I'm not for tearing down historic of culturally significant buildings. That's why I'm ok with anything we're talking about in East Crossroads going. This city has plenty of history and a ton of buildings that will never be touched, they don't reside in East Crossroads.

I'm not into saving structurally and historically irrelevant buildings so older residents can get a sense of nostalgia when they walk by them once a month. I'm into development and improving downtown as a whole.

Ending up with the 2nd best option and a subpar baseball experience so a handful of people can reminisce as they watch the 50th business in 10 years move into a bland building in East Crossroads would be very disappointing. I'm worried about the future, not the past.
TheBigChuckbowski
Bryant Building
Bryant Building
Posts: 3565
Joined: Mon Nov 13, 2006 1:36 pm
Location: Longfellow

Re: Downtown Baseball Stadium

Post by TheBigChuckbowski »

DColeKC wrote: Tue Jan 09, 2024 6:08 pm Fans will now be able to come into our downtown and park once. Walk or ride from hotel to food, fun, entertainment, baseball, movies, museums, retail and on and on. Talk about "urbanism" at it's finest.
Urbanism at its finest is people driving in from the suburbs and not moving their car. :roll:
Last edited by TheBigChuckbowski on Tue Jan 09, 2024 7:15 pm, edited 1 time in total.
User avatar
KCPowercat
Ambassador
Posts: 34032
Joined: Mon Oct 07, 2002 12:49 pm
Location: Quality Hill
Contact:

Re: Downtown Baseball Stadium

Post by KCPowercat »

DColeKC wrote: Tue Jan 09, 2024 6:35 pm
KCPowercat wrote: Tue Jan 09, 2024 6:24 pm Again the actual businesses currently occupying those buildings is irrelevant. Understand that is when you get to graduate. We have to quit tearing down our past. Nobody goes to a city enthralled with their newest building outside of Vegas.

Crossroads is growing already. It doesn't need this. EV expanded our functional downtown space and makes a better overall urban space and costs us no teardowns.
No teardown and hundreds of millions needed in infrastructure costs. East Village isn't even a better option if you're trying to save on site prep.

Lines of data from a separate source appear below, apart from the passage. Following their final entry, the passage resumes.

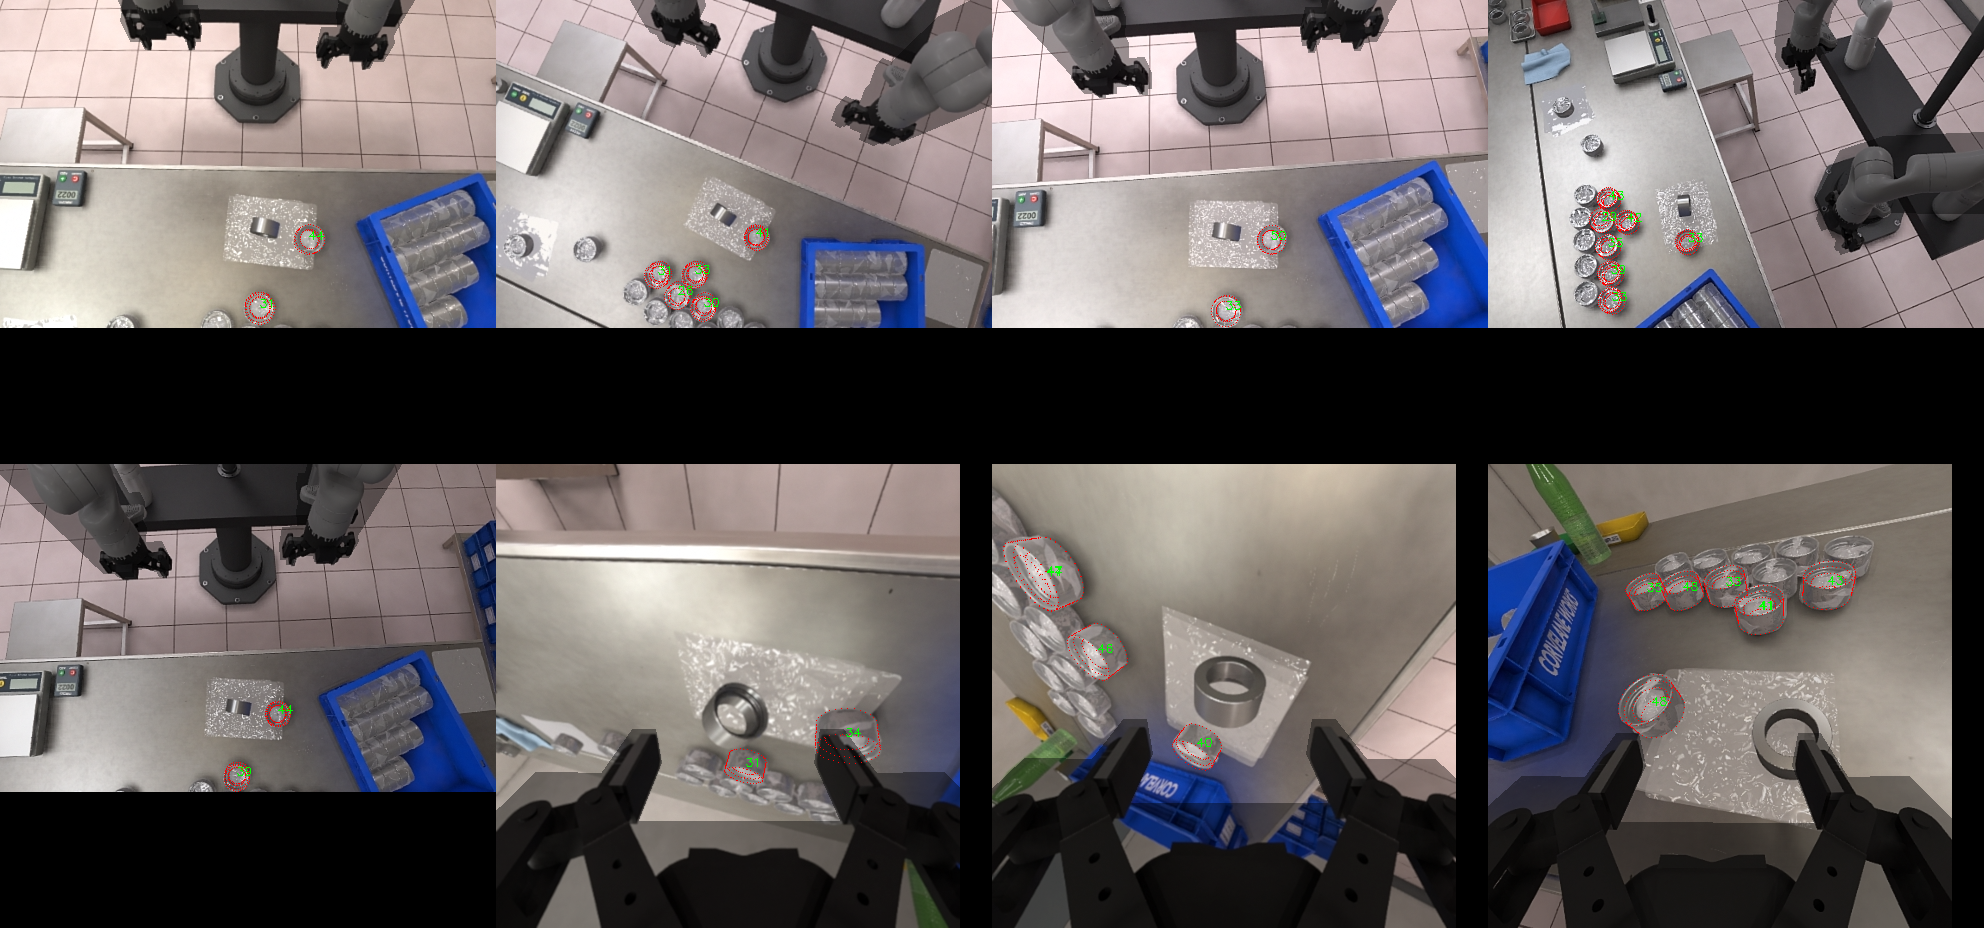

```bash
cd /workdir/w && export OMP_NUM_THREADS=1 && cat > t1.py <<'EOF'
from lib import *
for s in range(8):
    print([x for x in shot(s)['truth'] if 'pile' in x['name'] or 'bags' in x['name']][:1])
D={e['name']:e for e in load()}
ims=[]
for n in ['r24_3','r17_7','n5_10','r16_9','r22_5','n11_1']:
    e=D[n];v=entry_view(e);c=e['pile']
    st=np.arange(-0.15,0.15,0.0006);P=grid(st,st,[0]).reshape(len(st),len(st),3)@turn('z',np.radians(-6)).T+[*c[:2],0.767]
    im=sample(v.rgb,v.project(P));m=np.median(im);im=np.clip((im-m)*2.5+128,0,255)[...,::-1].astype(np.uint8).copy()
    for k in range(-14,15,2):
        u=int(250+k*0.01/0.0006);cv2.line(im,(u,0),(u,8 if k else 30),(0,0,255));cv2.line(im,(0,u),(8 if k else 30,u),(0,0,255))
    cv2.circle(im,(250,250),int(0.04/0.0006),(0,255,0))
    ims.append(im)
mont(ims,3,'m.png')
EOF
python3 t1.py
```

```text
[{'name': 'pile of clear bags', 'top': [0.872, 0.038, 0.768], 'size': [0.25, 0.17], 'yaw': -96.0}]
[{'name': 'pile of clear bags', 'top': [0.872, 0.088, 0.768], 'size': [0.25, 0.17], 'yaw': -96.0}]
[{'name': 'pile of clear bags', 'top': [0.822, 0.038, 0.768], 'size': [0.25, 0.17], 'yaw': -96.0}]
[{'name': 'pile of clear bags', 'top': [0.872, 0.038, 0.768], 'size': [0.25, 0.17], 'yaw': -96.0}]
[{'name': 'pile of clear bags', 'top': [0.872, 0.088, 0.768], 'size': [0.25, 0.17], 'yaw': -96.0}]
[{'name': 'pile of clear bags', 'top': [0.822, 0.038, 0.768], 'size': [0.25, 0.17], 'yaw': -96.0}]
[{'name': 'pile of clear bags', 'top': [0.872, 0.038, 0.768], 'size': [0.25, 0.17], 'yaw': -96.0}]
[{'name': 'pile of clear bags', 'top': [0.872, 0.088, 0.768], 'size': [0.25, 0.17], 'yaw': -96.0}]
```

I'm not for tearing down historic of culturally significant buildings. That's why I'm ok with anything we're talking about in East Crossroads going. This city has plenty of history and a ton of buildings that will never be touched, they don't reside in East Crossroads.

I'm not into saving structurally and historically irrelevant buildings so older residents can get a sense of nostalgia when they walk by them once a month. I'm into development and improving downtown as a whole.

Ending up with the 2nd best option and a subpar baseball experience so a handful of people can reminisce as they watch the 50th business in 10 years move into a bland building in East Crossroads would be very disappointing. I'm worried about the future, not the past.
Trying to stereotype everybody wanting to save our past as "older residents" is just demeaning. Come on man. There is nothing more bland than new buildings built today. Plenty of examples to point to there around town.

Detail us the 100s of millions of dollars the EV site costs over the crossroads.